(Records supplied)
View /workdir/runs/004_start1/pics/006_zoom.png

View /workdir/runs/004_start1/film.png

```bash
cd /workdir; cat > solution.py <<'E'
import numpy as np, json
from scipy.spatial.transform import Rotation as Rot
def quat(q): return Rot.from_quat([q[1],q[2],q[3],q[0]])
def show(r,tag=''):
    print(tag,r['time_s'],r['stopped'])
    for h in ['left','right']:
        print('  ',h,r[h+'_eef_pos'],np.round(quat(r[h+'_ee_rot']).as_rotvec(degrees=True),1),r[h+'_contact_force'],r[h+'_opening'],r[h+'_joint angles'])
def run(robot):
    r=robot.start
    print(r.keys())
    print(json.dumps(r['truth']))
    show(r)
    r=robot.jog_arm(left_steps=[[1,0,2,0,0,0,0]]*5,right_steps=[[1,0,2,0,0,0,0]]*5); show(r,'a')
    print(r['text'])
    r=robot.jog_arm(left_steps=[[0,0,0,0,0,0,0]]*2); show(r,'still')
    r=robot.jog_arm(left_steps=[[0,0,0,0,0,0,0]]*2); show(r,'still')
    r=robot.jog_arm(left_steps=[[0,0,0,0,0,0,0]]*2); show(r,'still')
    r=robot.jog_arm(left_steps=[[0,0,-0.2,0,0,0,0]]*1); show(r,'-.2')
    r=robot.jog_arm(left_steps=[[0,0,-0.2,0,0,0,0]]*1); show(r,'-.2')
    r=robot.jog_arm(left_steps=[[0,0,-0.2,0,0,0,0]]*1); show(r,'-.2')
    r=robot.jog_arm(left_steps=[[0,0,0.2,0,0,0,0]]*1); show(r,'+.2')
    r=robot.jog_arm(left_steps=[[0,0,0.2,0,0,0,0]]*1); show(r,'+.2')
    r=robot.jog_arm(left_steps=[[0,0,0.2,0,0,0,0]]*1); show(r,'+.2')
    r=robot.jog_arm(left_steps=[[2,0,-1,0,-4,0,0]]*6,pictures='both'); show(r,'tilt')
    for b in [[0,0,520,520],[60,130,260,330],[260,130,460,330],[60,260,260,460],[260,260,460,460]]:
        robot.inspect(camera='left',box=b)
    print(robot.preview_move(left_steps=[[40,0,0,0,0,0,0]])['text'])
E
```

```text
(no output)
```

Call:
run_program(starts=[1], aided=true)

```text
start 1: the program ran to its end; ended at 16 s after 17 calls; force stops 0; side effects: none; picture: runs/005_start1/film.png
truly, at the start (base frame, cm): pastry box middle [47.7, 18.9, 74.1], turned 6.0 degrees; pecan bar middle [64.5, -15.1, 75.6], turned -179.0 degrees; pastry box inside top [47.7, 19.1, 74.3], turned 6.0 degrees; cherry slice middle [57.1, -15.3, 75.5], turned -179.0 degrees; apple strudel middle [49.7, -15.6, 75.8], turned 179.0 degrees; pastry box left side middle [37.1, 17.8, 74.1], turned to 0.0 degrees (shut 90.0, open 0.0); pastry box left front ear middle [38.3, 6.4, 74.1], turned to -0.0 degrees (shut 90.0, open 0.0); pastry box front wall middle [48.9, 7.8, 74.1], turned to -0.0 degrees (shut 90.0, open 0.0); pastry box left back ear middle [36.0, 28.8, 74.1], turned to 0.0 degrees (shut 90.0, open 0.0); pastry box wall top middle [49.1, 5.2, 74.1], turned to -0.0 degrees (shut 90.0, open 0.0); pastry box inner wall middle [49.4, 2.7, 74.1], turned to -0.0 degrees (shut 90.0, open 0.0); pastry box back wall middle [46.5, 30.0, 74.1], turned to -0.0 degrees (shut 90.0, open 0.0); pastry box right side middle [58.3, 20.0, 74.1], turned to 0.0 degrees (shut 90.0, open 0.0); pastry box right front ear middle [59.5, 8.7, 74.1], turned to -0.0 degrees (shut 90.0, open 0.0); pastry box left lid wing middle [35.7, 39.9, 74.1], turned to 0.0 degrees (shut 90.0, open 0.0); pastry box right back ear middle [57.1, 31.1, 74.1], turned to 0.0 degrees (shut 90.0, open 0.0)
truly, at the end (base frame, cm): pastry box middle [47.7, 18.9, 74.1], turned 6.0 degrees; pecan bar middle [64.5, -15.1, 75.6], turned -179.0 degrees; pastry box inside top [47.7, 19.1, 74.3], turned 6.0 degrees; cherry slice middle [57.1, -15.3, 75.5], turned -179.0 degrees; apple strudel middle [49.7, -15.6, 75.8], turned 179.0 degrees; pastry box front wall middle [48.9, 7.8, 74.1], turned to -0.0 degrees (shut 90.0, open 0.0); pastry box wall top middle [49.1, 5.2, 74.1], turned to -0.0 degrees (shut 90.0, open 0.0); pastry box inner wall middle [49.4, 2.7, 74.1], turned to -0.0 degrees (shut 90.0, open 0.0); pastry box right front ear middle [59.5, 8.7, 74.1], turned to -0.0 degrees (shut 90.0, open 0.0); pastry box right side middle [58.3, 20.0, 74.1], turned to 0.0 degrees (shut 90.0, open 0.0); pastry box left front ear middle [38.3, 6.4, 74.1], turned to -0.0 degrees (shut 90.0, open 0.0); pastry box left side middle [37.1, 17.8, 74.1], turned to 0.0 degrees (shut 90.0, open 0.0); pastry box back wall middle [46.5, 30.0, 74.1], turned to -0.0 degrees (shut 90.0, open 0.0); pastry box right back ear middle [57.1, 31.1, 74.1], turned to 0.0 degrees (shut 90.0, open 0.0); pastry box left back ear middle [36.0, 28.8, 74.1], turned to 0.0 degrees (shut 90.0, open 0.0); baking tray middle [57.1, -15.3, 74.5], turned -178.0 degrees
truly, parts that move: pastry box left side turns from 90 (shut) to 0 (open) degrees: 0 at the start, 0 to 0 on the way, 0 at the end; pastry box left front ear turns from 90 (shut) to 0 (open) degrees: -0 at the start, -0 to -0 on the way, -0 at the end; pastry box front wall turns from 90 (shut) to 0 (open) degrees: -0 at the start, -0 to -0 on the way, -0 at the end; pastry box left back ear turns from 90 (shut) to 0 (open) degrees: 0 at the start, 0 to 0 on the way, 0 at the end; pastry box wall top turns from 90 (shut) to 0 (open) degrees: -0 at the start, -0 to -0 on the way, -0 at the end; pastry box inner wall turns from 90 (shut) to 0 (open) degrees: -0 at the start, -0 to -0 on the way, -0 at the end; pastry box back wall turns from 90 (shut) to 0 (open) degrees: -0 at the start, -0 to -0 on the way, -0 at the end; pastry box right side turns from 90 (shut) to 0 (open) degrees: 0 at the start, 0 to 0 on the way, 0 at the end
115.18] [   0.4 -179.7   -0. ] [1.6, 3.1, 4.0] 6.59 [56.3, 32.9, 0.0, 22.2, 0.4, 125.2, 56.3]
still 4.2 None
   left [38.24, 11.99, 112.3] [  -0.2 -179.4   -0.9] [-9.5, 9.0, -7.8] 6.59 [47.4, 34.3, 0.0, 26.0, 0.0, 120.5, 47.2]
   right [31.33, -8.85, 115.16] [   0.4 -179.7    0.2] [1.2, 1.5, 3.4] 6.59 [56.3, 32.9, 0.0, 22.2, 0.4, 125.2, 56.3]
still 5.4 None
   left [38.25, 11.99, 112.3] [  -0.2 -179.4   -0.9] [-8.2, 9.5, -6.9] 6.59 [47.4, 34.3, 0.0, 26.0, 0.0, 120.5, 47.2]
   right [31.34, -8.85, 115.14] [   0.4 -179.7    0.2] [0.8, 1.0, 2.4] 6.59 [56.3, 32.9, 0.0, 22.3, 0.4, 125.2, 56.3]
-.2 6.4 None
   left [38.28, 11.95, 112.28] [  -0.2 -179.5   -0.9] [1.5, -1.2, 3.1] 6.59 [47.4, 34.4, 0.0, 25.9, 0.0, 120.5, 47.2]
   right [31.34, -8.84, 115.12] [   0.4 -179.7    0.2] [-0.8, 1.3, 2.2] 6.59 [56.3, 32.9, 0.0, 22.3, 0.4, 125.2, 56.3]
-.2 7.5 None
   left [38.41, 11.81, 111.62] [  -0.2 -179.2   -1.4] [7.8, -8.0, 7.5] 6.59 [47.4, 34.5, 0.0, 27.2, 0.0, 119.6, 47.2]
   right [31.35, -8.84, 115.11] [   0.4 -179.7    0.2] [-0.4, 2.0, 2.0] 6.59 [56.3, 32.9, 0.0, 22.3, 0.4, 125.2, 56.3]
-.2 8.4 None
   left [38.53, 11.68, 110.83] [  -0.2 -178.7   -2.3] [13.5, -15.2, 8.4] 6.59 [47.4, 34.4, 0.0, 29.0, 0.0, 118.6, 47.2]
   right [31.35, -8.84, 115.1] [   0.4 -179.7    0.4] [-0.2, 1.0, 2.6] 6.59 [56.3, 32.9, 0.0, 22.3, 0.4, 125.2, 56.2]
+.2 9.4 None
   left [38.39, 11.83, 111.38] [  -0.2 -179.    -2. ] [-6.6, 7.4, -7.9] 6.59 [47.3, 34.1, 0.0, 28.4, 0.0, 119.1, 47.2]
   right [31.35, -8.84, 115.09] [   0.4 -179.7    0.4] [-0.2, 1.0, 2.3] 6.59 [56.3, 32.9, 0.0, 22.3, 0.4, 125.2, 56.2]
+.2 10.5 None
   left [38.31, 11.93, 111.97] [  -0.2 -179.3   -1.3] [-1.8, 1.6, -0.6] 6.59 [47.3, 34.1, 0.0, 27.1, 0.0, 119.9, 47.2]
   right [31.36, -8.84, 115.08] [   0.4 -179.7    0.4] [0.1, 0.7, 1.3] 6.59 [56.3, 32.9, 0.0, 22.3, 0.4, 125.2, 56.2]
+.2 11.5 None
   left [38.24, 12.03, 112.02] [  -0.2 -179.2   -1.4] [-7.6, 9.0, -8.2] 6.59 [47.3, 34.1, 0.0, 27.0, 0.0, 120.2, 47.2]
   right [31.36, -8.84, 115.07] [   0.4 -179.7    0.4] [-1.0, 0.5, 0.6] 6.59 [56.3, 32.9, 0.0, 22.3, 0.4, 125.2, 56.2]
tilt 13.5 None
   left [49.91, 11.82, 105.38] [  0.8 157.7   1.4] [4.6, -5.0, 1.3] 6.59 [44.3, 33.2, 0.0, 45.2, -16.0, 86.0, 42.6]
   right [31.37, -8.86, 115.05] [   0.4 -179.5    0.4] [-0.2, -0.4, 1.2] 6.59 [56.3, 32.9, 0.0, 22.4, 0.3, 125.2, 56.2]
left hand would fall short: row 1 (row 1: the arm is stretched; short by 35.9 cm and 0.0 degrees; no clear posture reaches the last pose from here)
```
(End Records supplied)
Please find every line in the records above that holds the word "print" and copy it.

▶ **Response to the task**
    print(tag,r['time_s'],r['stopped'])
        print('  ',h,r[h+'_eef_pos'],np.round(quat(r[h+'_ee_rot']).as_rotvec(degrees=True),1),r[h+'_contact_force'],r[h+'_opening'],r[h+'_joint angles'])
    print(r.keys())
    print(json.dumps(r['truth']))
    print(r['text'])
    print(robot.preview_move(left_steps=[[40,0,0,0,0,0,0]])['text'])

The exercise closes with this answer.